To everyone’s great shock and surprise, a number of FIFA officials have been arrested on corruption charges at the behest of US law enforcement agencies.
Whatever the outcome of these investigations, it is no secret that FIFA is beset by corruption, which most blatantly manifested itself in the decision to hand the 2022 World Cup to Qatar. (I think that the decision-making process and the poor safety conditions for workers building the stadiums are enough justification for boycotting the tournament, let alone the country’s appalling apostasy laws.)
But the interesting wider question is why international organisations inevitably become corrupt. Paul Collier’s book Exodus looks at how game theory applies in different societies and suggests that international institutions tend to become corrupt because of the influence of a corrupt political culture.
Nigeria, for example, is so riddled with corruption because enough people are corrupt (and it doesn’t have to be that many) that it makes no sense to be an honest person. For societies to avert this situation, free-riders need to be punished by other individuals acting with the support of the rest of society. Almost as importantly, those punishers must not be punished in turn, as happens in clannish cultures where people care more about their own family than the well-being of the wider society.

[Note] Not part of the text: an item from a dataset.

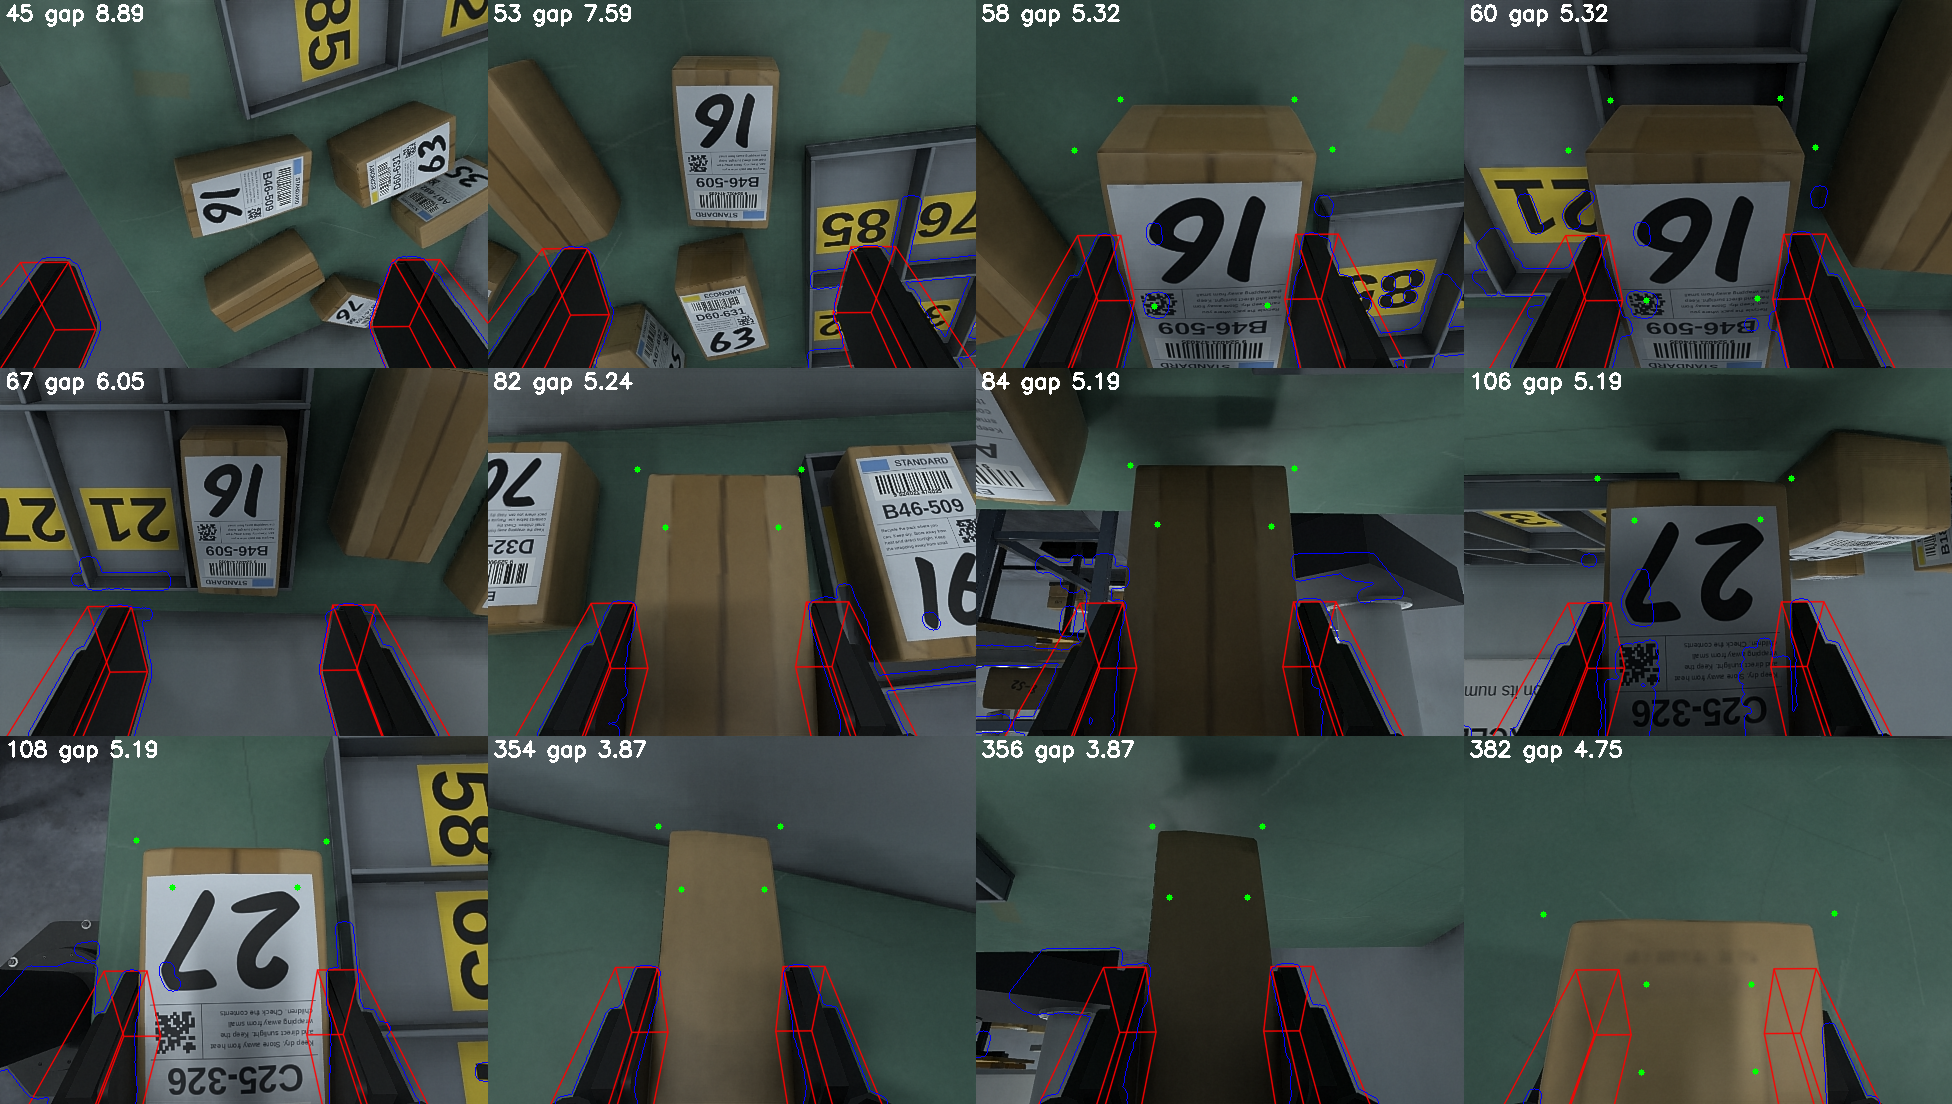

Collier used a study of diplomats in New York to show that, when a group of people from a more honest society and a group from a corrupt one join together, the honest begin behaving like the corrupt. After a while the Danish and Swedish diplomats, who had assiduously paid all their parking tickets, as one would back home, began ignoring them. After all, everyone else does.
This could be called Steyn’s Axiom, after Mark Steyn’s comments about ice cream, dog faeces and the UN. It fits perfectly into evolutionary game theory: why would you be honest if everyone around you is on the fiddle?
Another explanation for FIFA’s woes comes from the 14th-century Arab political thinker Ibn Khaldun, whose birthday it is today. Ibn Khaldun popularised the idea of asabiyyah, a pre-Islamic word that translates as group feeling, solidarity or social cohesion, to explain why some societies are so divided and lacking in what we might call civic virtue.
Asabiyyah also translates as “clannishness”, and in some parts of the world it is strongest within extended families, tribes or religious communities. In other areas of the globe the nation as a whole has a strong sense of group feeling, or asabiyyah.
The former societies tend towards corruption, because within the nation-state and its institutions there is little incentive to not steal, cheat or place one’s family members in positions of power, because there is no real group feeling towards the wider nation.
The latter societies have stronger civic institutions, although the downside is that they often feel less friendly and more atomised (northern European countries, which dominate the top places in Transparency International’s Corruption Index, are the most extreme examples).
International bodies such as FIFA, the UN and EU have little sense of asabiyyah because there is nothing that really bonds the delegates from various nations together. In fact, Ibn Khaldun pointed out, the only way to maintain asabiyyah in larger societies is through what is usually translated as “religious propaganda”. As Alexis de Tocqueville pointed out, it was religious feeling in America that created its great civil virtue.
Perhaps this explains why, at least compared to other international organisations, the Vatican is fairly honest. (We hope.)